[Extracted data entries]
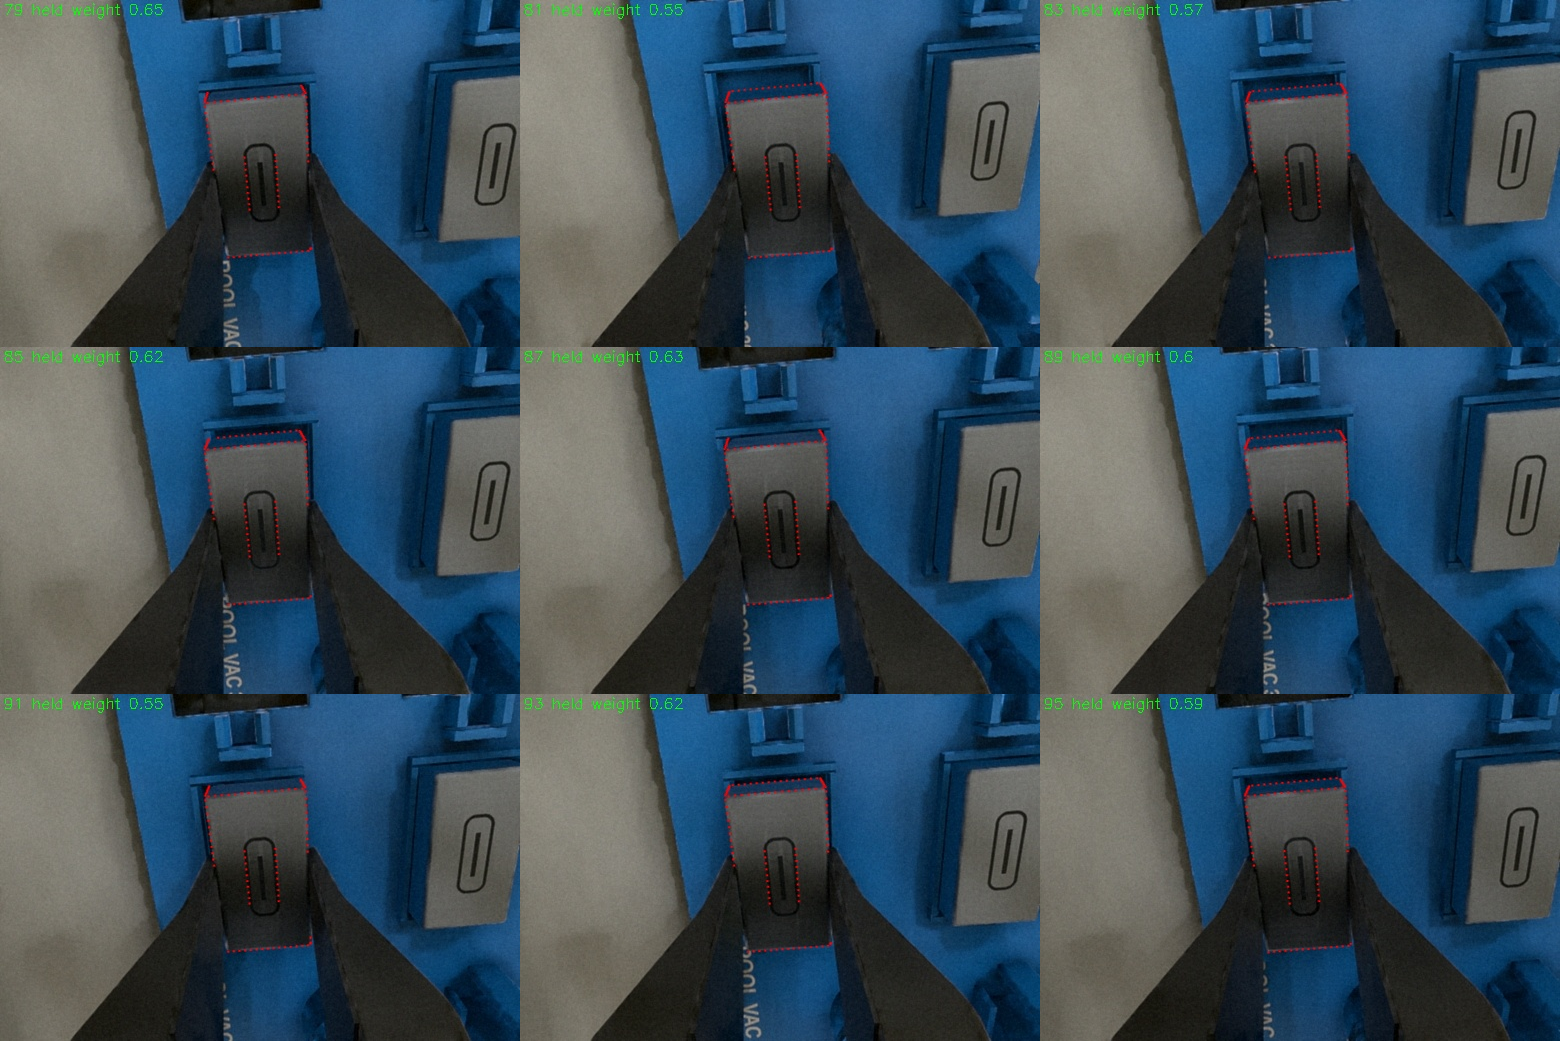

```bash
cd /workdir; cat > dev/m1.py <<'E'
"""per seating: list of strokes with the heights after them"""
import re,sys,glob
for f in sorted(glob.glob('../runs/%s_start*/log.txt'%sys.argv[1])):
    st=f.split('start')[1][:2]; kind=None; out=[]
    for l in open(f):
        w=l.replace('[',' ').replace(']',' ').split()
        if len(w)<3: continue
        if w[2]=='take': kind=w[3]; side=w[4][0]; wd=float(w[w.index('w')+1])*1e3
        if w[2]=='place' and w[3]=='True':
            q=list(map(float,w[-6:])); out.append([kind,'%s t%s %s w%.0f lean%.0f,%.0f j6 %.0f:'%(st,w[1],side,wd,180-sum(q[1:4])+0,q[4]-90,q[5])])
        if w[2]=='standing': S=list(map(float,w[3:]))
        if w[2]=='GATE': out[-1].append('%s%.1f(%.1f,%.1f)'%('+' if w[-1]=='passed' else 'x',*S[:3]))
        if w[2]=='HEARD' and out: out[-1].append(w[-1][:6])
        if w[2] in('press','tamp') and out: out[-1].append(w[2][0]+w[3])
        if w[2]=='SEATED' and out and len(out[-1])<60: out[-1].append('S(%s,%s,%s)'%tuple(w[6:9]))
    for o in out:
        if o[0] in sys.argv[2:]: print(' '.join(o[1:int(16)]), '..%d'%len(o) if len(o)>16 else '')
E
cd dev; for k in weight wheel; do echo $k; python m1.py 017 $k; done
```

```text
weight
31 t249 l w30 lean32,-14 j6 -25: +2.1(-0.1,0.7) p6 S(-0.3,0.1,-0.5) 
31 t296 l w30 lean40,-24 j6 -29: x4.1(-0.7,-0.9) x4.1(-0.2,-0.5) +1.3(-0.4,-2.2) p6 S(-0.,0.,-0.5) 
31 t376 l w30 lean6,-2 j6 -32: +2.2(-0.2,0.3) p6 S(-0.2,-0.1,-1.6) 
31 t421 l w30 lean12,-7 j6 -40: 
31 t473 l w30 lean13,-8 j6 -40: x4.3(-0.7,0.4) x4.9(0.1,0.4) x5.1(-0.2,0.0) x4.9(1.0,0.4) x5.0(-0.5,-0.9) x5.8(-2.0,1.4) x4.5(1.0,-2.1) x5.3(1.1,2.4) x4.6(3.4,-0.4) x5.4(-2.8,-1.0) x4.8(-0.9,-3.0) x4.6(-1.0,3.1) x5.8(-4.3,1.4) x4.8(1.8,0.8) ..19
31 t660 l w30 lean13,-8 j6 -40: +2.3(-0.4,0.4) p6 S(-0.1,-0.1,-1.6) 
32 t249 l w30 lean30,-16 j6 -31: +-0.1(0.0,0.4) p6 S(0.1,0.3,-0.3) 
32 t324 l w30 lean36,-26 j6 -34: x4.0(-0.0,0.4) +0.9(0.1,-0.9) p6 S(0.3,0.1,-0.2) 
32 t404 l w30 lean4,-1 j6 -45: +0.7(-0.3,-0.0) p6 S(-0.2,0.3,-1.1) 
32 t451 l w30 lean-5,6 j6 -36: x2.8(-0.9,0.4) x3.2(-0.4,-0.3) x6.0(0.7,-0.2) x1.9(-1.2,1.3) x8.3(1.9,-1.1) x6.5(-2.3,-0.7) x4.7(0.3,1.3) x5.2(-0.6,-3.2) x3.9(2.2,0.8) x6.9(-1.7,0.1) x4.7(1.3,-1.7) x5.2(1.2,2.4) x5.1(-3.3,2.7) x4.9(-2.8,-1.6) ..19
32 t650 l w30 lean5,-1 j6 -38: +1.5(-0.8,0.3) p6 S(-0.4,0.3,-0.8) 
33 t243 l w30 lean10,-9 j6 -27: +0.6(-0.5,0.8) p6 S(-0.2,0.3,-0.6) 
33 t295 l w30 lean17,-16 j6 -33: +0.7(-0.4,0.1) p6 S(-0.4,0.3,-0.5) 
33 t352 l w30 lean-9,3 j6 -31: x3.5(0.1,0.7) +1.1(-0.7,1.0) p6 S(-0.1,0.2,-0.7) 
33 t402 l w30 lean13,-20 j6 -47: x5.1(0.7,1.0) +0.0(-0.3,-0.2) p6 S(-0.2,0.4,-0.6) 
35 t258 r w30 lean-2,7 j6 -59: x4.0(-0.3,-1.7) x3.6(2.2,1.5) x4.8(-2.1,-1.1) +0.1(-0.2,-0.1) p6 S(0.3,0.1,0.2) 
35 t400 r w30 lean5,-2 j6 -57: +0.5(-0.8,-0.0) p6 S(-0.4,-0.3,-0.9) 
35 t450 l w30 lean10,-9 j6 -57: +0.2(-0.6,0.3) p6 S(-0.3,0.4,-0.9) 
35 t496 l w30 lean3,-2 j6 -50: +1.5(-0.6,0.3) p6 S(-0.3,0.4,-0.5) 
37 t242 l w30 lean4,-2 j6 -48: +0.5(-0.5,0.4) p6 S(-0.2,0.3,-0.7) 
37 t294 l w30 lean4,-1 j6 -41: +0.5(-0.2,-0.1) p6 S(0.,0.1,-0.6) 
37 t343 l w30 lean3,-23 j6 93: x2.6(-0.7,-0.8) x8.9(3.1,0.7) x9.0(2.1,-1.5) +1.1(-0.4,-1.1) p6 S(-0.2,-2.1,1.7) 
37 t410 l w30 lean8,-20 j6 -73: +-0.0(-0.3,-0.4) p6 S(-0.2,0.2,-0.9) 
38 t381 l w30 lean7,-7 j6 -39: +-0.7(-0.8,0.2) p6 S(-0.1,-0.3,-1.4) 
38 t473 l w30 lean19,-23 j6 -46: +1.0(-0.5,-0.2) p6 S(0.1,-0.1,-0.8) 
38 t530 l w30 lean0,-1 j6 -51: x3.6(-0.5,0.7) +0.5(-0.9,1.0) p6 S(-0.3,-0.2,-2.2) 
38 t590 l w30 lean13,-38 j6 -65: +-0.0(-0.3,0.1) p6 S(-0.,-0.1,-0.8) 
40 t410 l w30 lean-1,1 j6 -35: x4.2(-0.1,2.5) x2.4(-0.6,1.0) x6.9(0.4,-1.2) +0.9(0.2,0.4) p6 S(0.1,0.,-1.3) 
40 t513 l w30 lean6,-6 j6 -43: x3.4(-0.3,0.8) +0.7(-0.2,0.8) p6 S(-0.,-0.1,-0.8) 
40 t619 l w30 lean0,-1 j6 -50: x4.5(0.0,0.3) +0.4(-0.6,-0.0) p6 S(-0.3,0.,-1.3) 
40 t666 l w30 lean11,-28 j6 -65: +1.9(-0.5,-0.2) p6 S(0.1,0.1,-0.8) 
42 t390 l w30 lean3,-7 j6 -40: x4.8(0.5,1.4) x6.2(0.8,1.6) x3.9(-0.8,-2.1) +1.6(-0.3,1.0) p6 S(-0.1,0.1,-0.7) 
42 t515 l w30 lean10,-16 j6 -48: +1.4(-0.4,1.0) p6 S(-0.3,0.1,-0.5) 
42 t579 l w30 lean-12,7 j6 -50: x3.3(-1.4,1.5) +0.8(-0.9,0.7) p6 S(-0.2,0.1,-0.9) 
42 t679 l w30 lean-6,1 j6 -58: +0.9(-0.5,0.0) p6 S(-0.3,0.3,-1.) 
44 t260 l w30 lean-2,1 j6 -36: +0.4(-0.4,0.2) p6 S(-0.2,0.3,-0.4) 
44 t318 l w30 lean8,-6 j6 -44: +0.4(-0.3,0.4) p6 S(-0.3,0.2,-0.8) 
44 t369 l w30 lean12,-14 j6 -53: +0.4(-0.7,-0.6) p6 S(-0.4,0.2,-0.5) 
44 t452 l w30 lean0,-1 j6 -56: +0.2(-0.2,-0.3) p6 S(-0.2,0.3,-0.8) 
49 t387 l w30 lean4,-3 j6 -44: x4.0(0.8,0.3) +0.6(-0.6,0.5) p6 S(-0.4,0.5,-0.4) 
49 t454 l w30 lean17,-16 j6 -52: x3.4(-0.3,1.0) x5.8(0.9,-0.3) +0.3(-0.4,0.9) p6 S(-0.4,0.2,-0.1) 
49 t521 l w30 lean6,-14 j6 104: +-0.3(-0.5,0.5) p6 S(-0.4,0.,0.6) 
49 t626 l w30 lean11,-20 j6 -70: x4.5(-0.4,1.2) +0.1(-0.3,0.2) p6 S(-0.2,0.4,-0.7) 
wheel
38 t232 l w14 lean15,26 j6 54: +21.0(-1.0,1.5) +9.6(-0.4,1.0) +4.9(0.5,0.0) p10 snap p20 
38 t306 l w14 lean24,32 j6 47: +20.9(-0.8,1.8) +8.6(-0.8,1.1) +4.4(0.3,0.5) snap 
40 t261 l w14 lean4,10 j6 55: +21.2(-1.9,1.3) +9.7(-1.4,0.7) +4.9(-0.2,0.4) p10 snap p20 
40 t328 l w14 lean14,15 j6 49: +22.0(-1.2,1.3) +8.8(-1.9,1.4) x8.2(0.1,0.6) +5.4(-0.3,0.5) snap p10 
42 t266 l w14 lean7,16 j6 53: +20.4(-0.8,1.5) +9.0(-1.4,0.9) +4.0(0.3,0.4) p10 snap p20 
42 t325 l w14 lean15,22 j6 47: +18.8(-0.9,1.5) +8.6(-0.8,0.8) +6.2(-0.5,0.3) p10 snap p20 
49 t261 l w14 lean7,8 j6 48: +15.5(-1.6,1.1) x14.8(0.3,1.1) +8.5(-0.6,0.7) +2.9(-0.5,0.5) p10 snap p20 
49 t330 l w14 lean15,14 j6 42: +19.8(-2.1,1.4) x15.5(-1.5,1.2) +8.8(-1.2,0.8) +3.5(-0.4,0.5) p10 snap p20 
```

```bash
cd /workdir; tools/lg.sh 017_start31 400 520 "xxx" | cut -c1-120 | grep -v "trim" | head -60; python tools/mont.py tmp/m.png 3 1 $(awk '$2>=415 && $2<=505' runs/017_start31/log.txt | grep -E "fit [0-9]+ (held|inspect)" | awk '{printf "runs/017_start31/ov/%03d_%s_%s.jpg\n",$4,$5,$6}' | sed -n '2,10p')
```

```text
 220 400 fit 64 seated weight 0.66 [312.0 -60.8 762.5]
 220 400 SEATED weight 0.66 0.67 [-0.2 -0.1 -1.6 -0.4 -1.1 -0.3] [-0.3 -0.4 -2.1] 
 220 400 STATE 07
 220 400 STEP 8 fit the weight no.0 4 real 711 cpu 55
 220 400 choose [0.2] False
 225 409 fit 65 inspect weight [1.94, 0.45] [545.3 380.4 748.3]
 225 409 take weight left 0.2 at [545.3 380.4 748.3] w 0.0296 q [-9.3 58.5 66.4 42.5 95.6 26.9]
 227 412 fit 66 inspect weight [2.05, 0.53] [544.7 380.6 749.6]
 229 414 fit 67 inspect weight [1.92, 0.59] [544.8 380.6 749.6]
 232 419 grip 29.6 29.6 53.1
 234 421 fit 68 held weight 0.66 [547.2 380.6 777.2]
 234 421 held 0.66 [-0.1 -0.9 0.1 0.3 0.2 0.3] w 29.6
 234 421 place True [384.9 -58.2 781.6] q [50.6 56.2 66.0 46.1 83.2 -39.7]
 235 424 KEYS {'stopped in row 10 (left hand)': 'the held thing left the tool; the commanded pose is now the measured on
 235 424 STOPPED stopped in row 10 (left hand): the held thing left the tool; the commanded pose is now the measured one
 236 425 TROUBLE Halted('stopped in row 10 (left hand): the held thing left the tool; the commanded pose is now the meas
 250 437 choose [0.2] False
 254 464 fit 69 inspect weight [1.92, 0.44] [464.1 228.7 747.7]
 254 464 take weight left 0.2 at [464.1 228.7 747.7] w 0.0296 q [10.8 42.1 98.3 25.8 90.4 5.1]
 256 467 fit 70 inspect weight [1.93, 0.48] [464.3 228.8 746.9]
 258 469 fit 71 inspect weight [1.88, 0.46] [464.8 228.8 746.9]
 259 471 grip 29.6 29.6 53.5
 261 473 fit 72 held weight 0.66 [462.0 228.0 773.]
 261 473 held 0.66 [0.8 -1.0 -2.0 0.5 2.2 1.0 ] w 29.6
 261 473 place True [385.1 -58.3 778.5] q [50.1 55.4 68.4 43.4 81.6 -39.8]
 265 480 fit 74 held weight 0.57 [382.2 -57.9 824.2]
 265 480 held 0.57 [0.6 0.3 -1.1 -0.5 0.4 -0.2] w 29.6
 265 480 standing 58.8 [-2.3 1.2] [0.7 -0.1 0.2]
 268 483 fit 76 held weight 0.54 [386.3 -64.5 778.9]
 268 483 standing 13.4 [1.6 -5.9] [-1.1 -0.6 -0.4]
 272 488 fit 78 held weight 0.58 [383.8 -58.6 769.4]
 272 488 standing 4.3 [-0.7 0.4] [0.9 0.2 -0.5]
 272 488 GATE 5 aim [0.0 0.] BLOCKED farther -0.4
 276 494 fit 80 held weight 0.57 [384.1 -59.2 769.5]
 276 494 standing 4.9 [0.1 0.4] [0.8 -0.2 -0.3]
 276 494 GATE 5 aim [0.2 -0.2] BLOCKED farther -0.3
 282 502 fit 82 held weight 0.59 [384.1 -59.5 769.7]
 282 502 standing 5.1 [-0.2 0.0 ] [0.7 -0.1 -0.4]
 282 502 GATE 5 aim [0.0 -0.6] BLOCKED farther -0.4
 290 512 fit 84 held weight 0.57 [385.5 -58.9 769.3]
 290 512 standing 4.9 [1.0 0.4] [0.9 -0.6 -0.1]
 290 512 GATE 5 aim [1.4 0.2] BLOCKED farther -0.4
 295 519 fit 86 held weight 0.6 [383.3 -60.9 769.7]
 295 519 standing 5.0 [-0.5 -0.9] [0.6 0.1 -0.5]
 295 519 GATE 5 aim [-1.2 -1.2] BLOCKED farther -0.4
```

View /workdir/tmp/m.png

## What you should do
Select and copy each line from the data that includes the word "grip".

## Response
 232 419 grip 29.6 29.6 53.1
 259 471 grip 29.6 29.6 53.5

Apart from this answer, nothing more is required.